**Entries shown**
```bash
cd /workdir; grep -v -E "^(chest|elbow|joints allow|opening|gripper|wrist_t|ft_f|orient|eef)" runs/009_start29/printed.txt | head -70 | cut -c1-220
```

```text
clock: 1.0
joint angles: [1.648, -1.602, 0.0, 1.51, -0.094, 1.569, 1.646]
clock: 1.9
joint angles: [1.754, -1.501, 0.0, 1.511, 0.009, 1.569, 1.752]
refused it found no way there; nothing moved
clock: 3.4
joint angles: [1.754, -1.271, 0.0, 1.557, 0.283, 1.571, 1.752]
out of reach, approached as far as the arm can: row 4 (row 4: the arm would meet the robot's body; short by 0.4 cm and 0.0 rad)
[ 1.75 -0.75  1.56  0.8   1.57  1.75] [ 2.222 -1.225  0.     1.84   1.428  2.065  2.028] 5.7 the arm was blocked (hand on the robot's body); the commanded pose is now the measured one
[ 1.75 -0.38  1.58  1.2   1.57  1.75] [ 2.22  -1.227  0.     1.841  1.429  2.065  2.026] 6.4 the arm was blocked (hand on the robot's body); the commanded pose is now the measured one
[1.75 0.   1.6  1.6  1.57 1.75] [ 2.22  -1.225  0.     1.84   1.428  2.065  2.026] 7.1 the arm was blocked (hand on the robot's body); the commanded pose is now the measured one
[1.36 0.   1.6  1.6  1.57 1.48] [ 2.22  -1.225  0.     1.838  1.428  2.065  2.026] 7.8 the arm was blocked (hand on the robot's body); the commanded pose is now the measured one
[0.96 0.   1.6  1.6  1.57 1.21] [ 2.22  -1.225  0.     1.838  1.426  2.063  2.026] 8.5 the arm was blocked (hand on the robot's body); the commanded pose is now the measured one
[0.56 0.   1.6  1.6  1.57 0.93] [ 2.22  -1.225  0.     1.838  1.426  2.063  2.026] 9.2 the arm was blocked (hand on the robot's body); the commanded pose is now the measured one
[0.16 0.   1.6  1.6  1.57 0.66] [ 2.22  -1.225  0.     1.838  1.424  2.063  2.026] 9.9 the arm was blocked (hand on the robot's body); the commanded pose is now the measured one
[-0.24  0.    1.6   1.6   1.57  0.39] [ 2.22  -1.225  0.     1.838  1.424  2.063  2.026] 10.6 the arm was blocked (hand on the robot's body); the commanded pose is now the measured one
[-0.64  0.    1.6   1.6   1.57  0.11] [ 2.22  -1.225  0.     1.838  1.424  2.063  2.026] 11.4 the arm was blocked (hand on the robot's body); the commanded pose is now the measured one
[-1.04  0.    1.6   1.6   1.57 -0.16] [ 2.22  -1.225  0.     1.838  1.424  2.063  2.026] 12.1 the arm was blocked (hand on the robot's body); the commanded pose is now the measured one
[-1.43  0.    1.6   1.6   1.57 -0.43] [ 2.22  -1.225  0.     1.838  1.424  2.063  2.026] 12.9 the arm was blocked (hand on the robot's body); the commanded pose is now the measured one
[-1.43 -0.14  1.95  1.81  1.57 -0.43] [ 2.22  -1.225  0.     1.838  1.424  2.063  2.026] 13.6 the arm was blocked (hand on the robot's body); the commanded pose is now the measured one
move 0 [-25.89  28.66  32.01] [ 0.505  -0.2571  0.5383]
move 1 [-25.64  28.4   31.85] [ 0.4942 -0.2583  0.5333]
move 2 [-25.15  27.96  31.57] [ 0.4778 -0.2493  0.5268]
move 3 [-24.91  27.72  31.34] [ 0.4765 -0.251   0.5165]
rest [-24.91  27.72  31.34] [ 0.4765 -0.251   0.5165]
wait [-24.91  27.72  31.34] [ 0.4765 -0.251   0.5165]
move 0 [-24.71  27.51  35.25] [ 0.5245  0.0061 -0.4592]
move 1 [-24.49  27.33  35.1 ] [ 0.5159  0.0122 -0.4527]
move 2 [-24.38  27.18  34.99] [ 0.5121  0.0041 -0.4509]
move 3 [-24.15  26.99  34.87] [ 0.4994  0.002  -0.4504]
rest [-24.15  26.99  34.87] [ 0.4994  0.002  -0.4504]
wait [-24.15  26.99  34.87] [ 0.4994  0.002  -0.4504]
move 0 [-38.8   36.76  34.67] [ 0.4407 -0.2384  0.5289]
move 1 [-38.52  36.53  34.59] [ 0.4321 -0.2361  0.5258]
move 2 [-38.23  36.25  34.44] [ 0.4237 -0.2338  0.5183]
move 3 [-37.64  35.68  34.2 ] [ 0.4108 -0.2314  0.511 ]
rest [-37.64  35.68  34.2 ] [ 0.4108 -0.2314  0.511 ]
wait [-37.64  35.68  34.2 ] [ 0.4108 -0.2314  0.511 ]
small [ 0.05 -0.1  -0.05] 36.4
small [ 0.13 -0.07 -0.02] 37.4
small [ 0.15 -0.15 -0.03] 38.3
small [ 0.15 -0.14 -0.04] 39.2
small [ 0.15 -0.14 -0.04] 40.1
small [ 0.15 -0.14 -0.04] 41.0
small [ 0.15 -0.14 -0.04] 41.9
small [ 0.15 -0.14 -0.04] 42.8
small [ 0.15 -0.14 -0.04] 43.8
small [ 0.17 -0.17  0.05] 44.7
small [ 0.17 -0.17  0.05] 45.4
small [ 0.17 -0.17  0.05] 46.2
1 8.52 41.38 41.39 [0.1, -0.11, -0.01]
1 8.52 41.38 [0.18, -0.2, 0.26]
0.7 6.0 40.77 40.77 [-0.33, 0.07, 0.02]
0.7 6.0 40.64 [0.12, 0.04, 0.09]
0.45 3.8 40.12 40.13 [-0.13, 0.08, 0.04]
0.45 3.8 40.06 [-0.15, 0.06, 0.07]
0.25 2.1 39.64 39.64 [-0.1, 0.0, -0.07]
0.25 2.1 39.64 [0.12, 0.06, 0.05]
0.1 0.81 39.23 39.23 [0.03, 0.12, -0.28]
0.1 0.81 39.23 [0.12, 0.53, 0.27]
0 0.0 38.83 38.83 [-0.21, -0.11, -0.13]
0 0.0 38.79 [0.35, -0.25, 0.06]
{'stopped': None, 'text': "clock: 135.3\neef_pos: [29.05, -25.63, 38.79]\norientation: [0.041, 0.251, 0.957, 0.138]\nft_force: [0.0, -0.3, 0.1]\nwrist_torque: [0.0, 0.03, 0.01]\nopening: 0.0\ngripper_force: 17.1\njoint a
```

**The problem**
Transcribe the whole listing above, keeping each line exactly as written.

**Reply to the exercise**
```bash
cd /workdir; grep -v -E "^(chest|elbow|joints allow|opening|gripper|wrist_t|ft_f|orient|eef)" runs/009_start29/printed.txt | head -70 | cut -c1-220
```

```text
clock: 1.0
joint angles: [1.648, -1.602, 0.0, 1.51, -0.094, 1.569, 1.646]
clock: 1.9
joint angles: [1.754, -1.501, 0.0, 1.511, 0.009, 1.569, 1.752]
refused it found no way there; nothing moved
clock: 3.4
joint angles: [1.754, -1.271, 0.0, 1.557, 0.283, 1.571, 1.752]
out of reach, approached as far as the arm can: row 4 (row 4: the arm would meet the robot's body; short by 0.4 cm and 0.0 rad)
[ 1.75 -0.75  1.56  0.8   1.57  1.75] [ 2.222 -1.225  0.     1.84   1.428  2.065  2.028] 5.7 the arm was blocked (hand on the robot's body); the commanded pose is now the measured one
[ 1.75 -0.38  1.58  1.2   1.57  1.75] [ 2.22  -1.227  0.     1.841  1.429  2.065  2.026] 6.4 the arm was blocked (hand on the robot's body); the commanded pose is now the measured one
[1.75 0.   1.6  1.6  1.57 1.75] [ 2.22  -1.225  0.     1.84   1.428  2.065  2.026] 7.1 the arm was blocked (hand on the robot's body); the commanded pose is now the measured one
[1.36 0.   1.6  1.6  1.57 1.48] [ 2.22  -1.225  0.     1.838  1.428  2.065  2.026] 7.8 the arm was blocked (hand on the robot's body); the commanded pose is now the measured one
[0.96 0.   1.6  1.6  1.57 1.21] [ 2.22  -1.225  0.     1.838  1.426  2.063  2.026] 8.5 the arm was blocked (hand on the robot's body); the commanded pose is now the measured one
[0.56 0.   1.6  1.6  1.57 0.93] [ 2.22  -1.225  0.     1.838  1.426  2.063  2.026] 9.2 the arm was blocked (hand on the robot's body); the commanded pose is now the measured one
[0.16 0.   1.6  1.6  1.57 0.66] [ 2.22  -1.225  0.     1.838  1.424  2.063  2.026] 9.9 the arm was blocked (hand on the robot's body); the commanded pose is now the measured one
[-0.24  0.    1.6   1.6   1.57  0.39] [ 2.22  -1.225  0.     1.838  1.424  2.063  2.026] 10.6 the arm was blocked (hand on the robot's body); the commanded pose is now the measured one
[-0.64  0.    1.6   1.6   1.57  0.11] [ 2.22  -1.225  0.     1.838  1.424  2.063  2.026] 11.4 the arm was blocked (hand on the robot's body); the commanded pose is now the measured one
[-1.04  0.    1.6   1.6   1.57 -0.16] [ 2.22  -1.225  0.     1.838  1.424  2.063  2.026] 12.1 the arm was blocked (hand on the robot's body); the commanded pose is now the measured one
[-1.43  0.    1.6   1.6   1.57 -0.43] [ 2.22  -1.225  0.     1.838  1.424  2.063  2.026] 12.9 the arm was blocked (hand on the robot's body); the commanded pose is now the measured one
[-1.43 -0.14  1.95  1.81  1.57 -0.43] [ 2.22  -1.225  0.     1.838  1.424  2.063  2.026] 13.6 the arm was blocked (hand on the robot's body); the commanded pose is now the measured one
move 0 [-25.89  28.66  32.01] [ 0.505  -0.2571  0.5383]
move 1 [-25.64  28.4   31.85] [ 0.4942 -0.2583  0.5333]
move 2 [-25.15  27.96  31.57] [ 0.4778 -0.2493  0.5268]
move 3 [-24.91  27.72  31.34] [ 0.4765 -0.251   0.5165]
rest [-24.91  27.72  31.34] [ 0.4765 -0.251   0.5165]
wait [-24.91  27.72  31.34] [ 0.4765 -0.251   0.5165]
move 0 [-24.71  27.51  35.25] [ 0.5245  0.0061 -0.4592]
move 1 [-24.49  27.33  35.1 ] [ 0.5159  0.0122 -0.4527]
move 2 [-24.38  27.18  34.99] [ 0.5121  0.0041 -0.4509]
move 3 [-24.15  26.99  34.87] [ 0.4994  0.002  -0.4504]
rest [-24.15  26.99  34.87] [ 0.4994  0.002  -0.4504]
wait [-24.15  26.99  34.87] [ 0.4994  0.002  -0.4504]
move 0 [-38.8   36.76  34.67] [ 0.4407 -0.2384  0.5289]
move 1 [-38.52  36.53  34.59] [ 0.4321 -0.2361  0.5258]
move 2 [-38.23  36.25  34.44] [ 0.4237 -0.2338  0.5183]
move 3 [-37.64  35.68  34.2 ] [ 0.4108 -0.2314  0.511 ]
rest [-37.64  35.68  34.2 ] [ 0.4108 -0.2314  0.511 ]
wait [-37.64  35.68  34.2 ] [ 0.4108 -0.2314  0.511 ]
small [ 0.05 -0.1  -0.05] 36.4
small [ 0.13 -0.07 -0.02] 37.4
small [ 0.15 -0.15 -0.03] 38.3
small [ 0.15 -0.14 -0.04] 39.2
small [ 0.15 -0.14 -0.04] 40.1
small [ 0.15 -0.14 -0.04] 41.0
small [ 0.15 -0.14 -0.04] 41.9
small [ 0.15 -0.14 -0.04] 42.8
small [ 0.15 -0.14 -0.04] 43.8
small [ 0.17 -0.17  0.05] 44.7
small [ 0.17 -0.17  0.05] 45.4
small [ 0.17 -0.17  0.05] 46.2
1 8.52 41.38 41.39 [0.1, -0.11, -0.01]
1 8.52 41.38 [0.18, -0.2, 0.26]
0.7 6.0 40.77 40.77 [-0.33, 0.07, 0.02]
0.7 6.0 40.64 [0.12, 0.04, 0.09]
0.45 3.8 40.12 40.13 [-0.13, 0.08, 0.04]
0.45 3.8 40.06 [-0.15, 0.06, 0.07]
0.25 2.1 39.64 39.64 [-0.1, 0.0, -0.07]
0.25 2.1 39.64 [0.12, 0.06, 0.05]
0.1 0.81 39.23 39.23 [0.03, 0.12, -0.28]
0.1 0.81 39.23 [0.12, 0.53, 0.27]
0 0.0 38.83 38.83 [-0.21, -0.11, -0.13]
0 0.0 38.79 [0.35, -0.25, 0.06]
{'stopped': None, 'text': "clock: 135.3\neef_pos: [29.05, -25.63, 38.79]\norientation: [0.041, 0.251, 0.957, 0.138]\nft_force: [0.0, -0.3, 0.1]\nwrist_torque: [0.0, 0.03, 0.01]\nopening: 0.0\ngripper_force: 17.1\njoint a
```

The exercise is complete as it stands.